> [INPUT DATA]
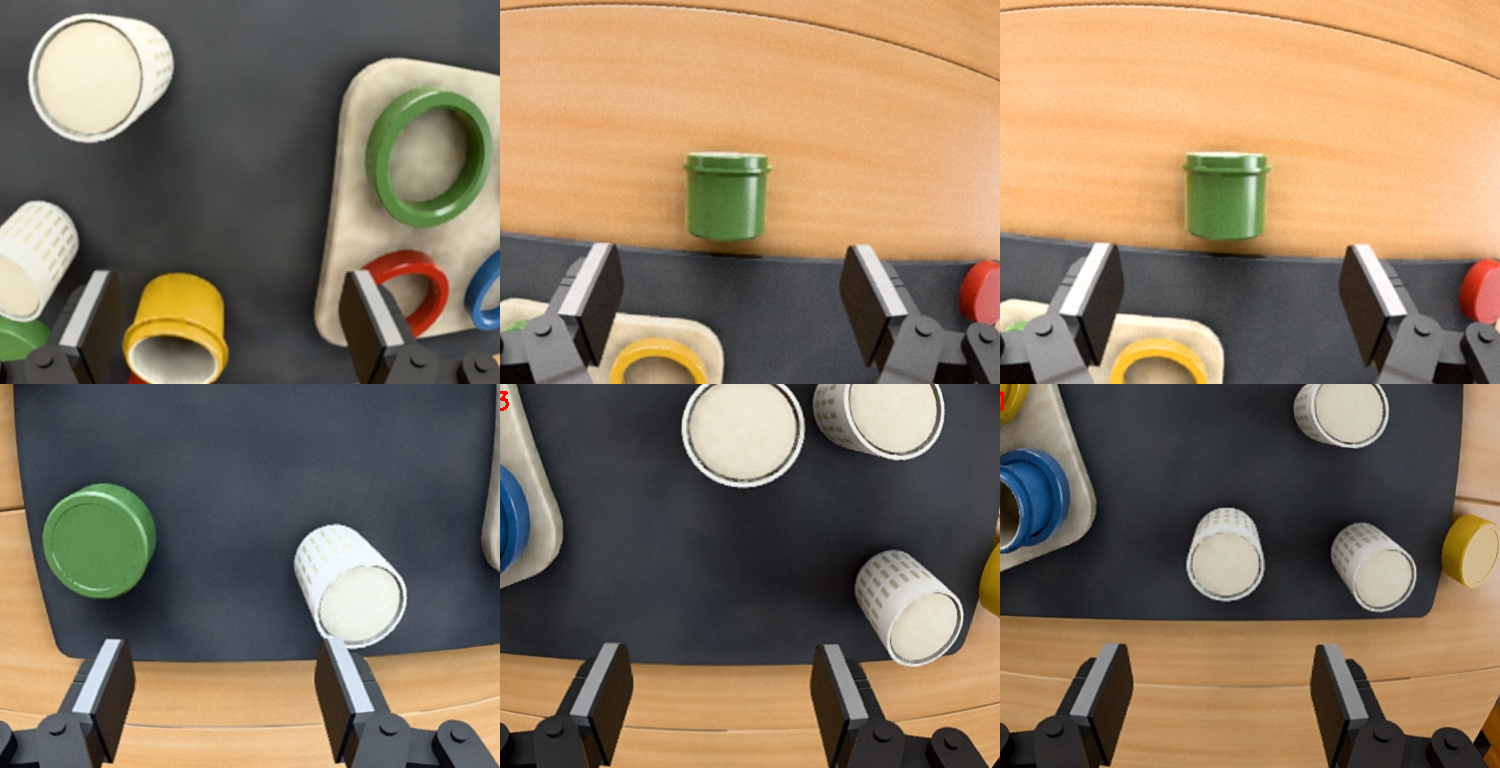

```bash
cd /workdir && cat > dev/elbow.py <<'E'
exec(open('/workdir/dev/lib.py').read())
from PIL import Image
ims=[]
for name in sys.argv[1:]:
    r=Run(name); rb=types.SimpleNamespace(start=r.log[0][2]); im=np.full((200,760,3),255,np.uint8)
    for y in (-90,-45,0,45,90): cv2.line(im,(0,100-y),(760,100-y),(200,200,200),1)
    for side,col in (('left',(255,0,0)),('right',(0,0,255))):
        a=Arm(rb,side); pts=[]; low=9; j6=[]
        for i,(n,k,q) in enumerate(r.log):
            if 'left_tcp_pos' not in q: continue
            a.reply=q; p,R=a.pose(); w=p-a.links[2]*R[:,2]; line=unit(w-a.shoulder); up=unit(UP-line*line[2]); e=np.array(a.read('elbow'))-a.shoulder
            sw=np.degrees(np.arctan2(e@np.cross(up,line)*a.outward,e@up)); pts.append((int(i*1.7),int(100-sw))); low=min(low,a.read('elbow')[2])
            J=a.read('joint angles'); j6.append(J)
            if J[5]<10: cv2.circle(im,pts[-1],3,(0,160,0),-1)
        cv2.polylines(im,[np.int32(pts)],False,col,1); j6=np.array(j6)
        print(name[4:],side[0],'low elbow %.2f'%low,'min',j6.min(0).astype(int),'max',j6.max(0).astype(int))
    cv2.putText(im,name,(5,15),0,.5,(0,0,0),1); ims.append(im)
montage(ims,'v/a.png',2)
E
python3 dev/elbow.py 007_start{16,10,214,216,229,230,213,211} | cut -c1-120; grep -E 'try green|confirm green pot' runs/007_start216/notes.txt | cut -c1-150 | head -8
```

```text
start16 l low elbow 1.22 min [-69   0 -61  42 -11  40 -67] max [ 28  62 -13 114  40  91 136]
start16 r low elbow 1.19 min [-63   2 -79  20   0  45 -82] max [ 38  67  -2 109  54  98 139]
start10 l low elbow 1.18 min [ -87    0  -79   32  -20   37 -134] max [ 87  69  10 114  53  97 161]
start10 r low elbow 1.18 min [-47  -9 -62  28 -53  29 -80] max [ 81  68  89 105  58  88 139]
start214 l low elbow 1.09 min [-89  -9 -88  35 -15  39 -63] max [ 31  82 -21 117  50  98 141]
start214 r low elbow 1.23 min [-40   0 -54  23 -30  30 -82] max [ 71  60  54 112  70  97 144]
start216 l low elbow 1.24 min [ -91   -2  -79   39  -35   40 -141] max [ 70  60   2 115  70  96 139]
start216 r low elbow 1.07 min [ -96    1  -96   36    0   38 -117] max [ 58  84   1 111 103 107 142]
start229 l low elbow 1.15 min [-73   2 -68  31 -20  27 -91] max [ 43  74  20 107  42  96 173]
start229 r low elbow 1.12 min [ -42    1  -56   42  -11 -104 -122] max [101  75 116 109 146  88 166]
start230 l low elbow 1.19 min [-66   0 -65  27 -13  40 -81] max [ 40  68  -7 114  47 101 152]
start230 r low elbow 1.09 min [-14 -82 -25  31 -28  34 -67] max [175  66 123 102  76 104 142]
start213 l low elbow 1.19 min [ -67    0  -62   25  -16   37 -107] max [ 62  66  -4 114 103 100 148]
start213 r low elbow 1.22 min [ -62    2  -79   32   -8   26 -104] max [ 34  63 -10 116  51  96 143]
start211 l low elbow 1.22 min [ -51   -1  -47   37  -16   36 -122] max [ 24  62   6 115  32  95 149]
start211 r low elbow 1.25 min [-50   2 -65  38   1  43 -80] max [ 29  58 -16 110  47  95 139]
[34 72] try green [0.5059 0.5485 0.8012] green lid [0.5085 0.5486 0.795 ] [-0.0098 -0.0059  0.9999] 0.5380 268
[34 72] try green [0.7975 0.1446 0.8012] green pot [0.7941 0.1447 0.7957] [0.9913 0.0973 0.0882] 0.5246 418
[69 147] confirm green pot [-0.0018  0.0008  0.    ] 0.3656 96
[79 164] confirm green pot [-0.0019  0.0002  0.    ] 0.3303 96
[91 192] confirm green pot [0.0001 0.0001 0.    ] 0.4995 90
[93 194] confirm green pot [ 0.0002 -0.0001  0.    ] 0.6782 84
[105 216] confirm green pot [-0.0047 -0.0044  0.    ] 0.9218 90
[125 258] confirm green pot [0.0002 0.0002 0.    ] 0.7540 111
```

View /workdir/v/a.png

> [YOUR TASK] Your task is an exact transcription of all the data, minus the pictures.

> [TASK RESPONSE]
```bash
cd /workdir && cat > dev/elbow.py <<'E'
exec(open('/workdir/dev/lib.py').read())
from PIL import Image
ims=[]
for name in sys.argv[1:]:
    r=Run(name); rb=types.SimpleNamespace(start=r.log[0][2]); im=np.full((200,760,3),255,np.uint8)
    for y in (-90,-45,0,45,90): cv2.line(im,(0,100-y),(760,100-y),(200,200,200),1)
    for side,col in (('left',(255,0,0)),('right',(0,0,255))):
        a=Arm(rb,side); pts=[]; low=9; j6=[]
        for i,(n,k,q) in enumerate(r.log):
            if 'left_tcp_pos' not in q: continue
            a.reply=q; p,R=a.pose(); w=p-a.links[2]*R[:,2]; line=unit(w-a.shoulder); up=unit(UP-line*line[2]); e=np.array(a.read('elbow'))-a.shoulder
            sw=np.degrees(np.arctan2(e@np.cross(up,line)*a.outward,e@up)); pts.append((int(i*1.7),int(100-sw))); low=min(low,a.read('elbow')[2])
            J=a.read('joint angles'); j6.append(J)
            if J[5]<10: cv2.circle(im,pts[-1],3,(0,160,0),-1)
        cv2.polylines(im,[np.int32(pts)],False,col,1); j6=np.array(j6)
        print(name[4:],side[0],'low elbow %.2f'%low,'min',j6.min(0).astype(int),'max',j6.max(0).astype(int))
    cv2.putText(im,name,(5,15),0,.5,(0,0,0),1); ims.append(im)
montage(ims,'v/a.png',2)
E
python3 dev/elbow.py 007_start{16,10,214,216,229,230,213,211} | cut -c1-120; grep -E 'try green|confirm green pot' runs/007_start216/notes.txt | cut -c1-150 | head -8
```

```text
start16 l low elbow 1.22 min [-69   0 -61  42 -11  40 -67] max [ 28  62 -13 114  40  91 136]
start16 r low elbow 1.19 min [-63   2 -79  20   0  45 -82] max [ 38  67  -2 109  54  98 139]
start10 l low elbow 1.18 min [ -87    0  -79   32  -20   37 -134] max [ 87  69  10 114  53  97 161]
start10 r low elbow 1.18 min [-47  -9 -62  28 -53  29 -80] max [ 81  68  89 105  58  88 139]
start214 l low elbow 1.09 min [-89  -9 -88  35 -15  39 -63] max [ 31  82 -21 117  50  98 141]
start214 r low elbow 1.23 min [-40   0 -54  23 -30  30 -82] max [ 71  60  54 112  70  97 144]
start216 l low elbow 1.24 min [ -91   -2  -79   39  -35   40 -141] max [ 70  60   2 115  70  96 139]
start216 r low elbow 1.07 min [ -96    1  -96   36    0   38 -117] max [ 58  84   1 111 103 107 142]
start229 l low elbow 1.15 min [-73   2 -68  31 -20  27 -91] max [ 43  74  20 107  42  96 173]
start229 r low elbow 1.12 min [ -42    1  -56   42  -11 -104 -122] max [101  75 116 109 146  88 166]
start230 l low elbow 1.19 min [-66   0 -65  27 -13  40 -81] max [ 40  68  -7 114  47 101 152]
start230 r low elbow 1.09 min [-14 -82 -25  31 -28  34 -67] max [175  66 123 102  76 104 142]
start213 l low elbow 1.19 min [ -67    0  -62   25  -16   37 -107] max [ 62  66  -4 114 103 100 148]
start213 r low elbow 1.22 min [ -62    2  -79   32   -8   26 -104] max [ 34  63 -10 116  51  96 143]
start211 l low elbow 1.22 min [ -51   -1  -47   37  -16   36 -122] max [ 24  62   6 115  32  95 149]
start211 r low elbow 1.25 min [-50   2 -65  38   1  43 -80] max [ 29  58 -16 110  47  95 139]
[34 72] try green [0.5059 0.5485 0.8012] green lid [0.5085 0.5486 0.795 ] [-0.0098 -0.0059  0.9999] 0.5380 268
[34 72] try green [0.7975 0.1446 0.8012] green pot [0.7941 0.1447 0.7957] [0.9913 0.0973 0.0882] 0.5246 418
[69 147] confirm green pot [-0.0018  0.0008  0.    ] 0.3656 96
[79 164] confirm green pot [-0.0019  0.0002  0.    ] 0.3303 96
[91 192] confirm green pot [0.0001 0.0001 0.    ] 0.4995 90
[93 194] confirm green pot [ 0.0002 -0.0001  0.    ] 0.6782 84
[105 216] confirm green pot [-0.0047 -0.0044  0.    ] 0.9218 90
[125 258] confirm green pot [0.0002 0.0002 0.    ] 0.7540 111
```

View /workdir/v/a.png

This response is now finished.